Bir hack sitesinde yer alan ilanda, 70 bin lira karşılığında yakalama, arama ve yurt dışı yasağı kararının kaldırılacağı belirtildi. Adli Bilişim Uzmanı ve Avukat Levent Mazılıgüney, bu ilanı veren bireylerin devletin imkanlarıyla tespit edilebileceğini söyledi ve “Yargı gereğini yapmalıdır” dedi
‘Ortalama maliyetimiz 70 bin lira’
Üyelikle girilebilen ve sitenin yöneticileri tarafından emniyetli kabul edildikten sonra paylaşımların görülebildiği Türk hacker sitesinde “Yakalama ve arama kararı kaldırılır” başlığıyla verilen ilanda şu sözler yer alıyor:
“Başlıkta okuduğunuz üzere şahıs üzerindeki yakalama, arama ve yurt dışı çıkış yasağı kararlarını kaldırabiliyoruz. Büsbütün savcılık kararı ile resmi olarak aranmanız yahut yakalamanız kaldırılıyor. Sizlere bununla ilgili karar yazısı veriyoruz. Sürecin yapıldığı sene sonuna yani 31 Aralık’a kadar dayanma garantisi veriyoruz.

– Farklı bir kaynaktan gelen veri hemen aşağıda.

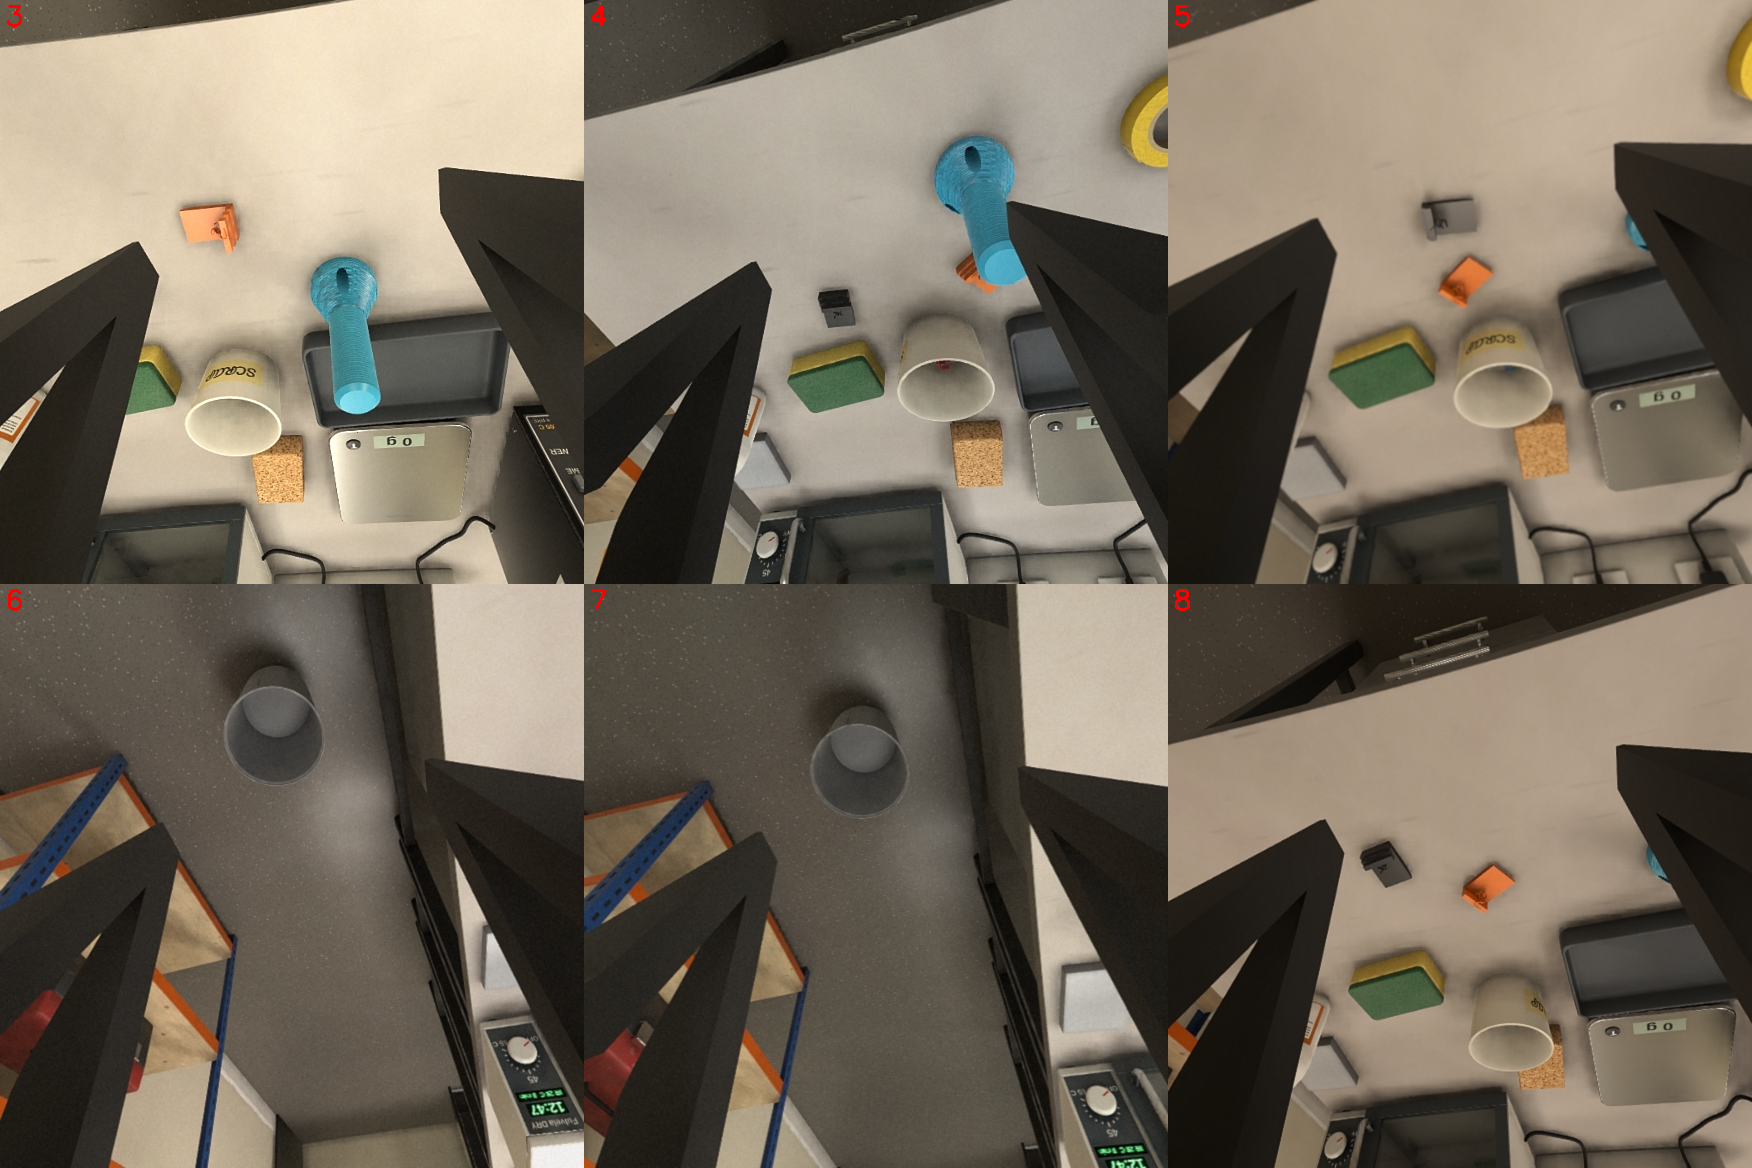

İşleyiş şu biçimde oluyor:
Belge ve TC bilgisini veriyorsunuz. Uygunluk durumuna nazaran size bilgi veriyoruz. Ankara’ya bir temsilci varsa vekilinizi (avukat) gönderiyorsunuz. Bizim vekilimiz ile buluşuyor belgeye nazaran belirlenmiş fiyatı varlığını tespit ediyor. Süreç öncesi Ankara’da savcılığın orada 10.000 TL alıp süreci başlatıyoruz. Kararın size tesliminden sonra kalan parayı alıyoruz. (Kalan parayı vermeme kaçma üzere durumlarda ne olabileceğini aslında biliyorsunuz)
Ortalama evraklarda maliyetimiz 70.000 TL civarında evrakın tipine ve adetine nazaran fiyatta değişiklikler olabilmektedir.”
Avukat Mazılıgüney: ‘Bu güvensizlik ortamında vatandaşlar sorunların çözüleceğine inanmıyor’
Bahisle ilgili Independent Türkçe’ye değerlendirmede bulunan İsimli Bilişim Uzmanı ve avukat Levent Mazılıgüney, yargıda para karşılığında yöntemsiz yollarla arama, yakalama ve yurtdışına çıkış yasağının kaldırılabileceğinin hacker forumlarında dahi yazılabiliyor olmasının ‘borsa’ olarak isimlendirilen oluşumların bulduğu her fırsatı kullandığının göstergesi olduğuna dikkati çekti.
“Bu forumlarda yer almak da kolay değildir. Bir mühendis olarak ileri düzey yetenek gerektirdiğini söyleyebilirim” Mazılıgüney, şunları söyledi:
“Demek bu yetenekte şahıslar de bu yasa dışı oluşumun içindeler. Çok vahim bir durum.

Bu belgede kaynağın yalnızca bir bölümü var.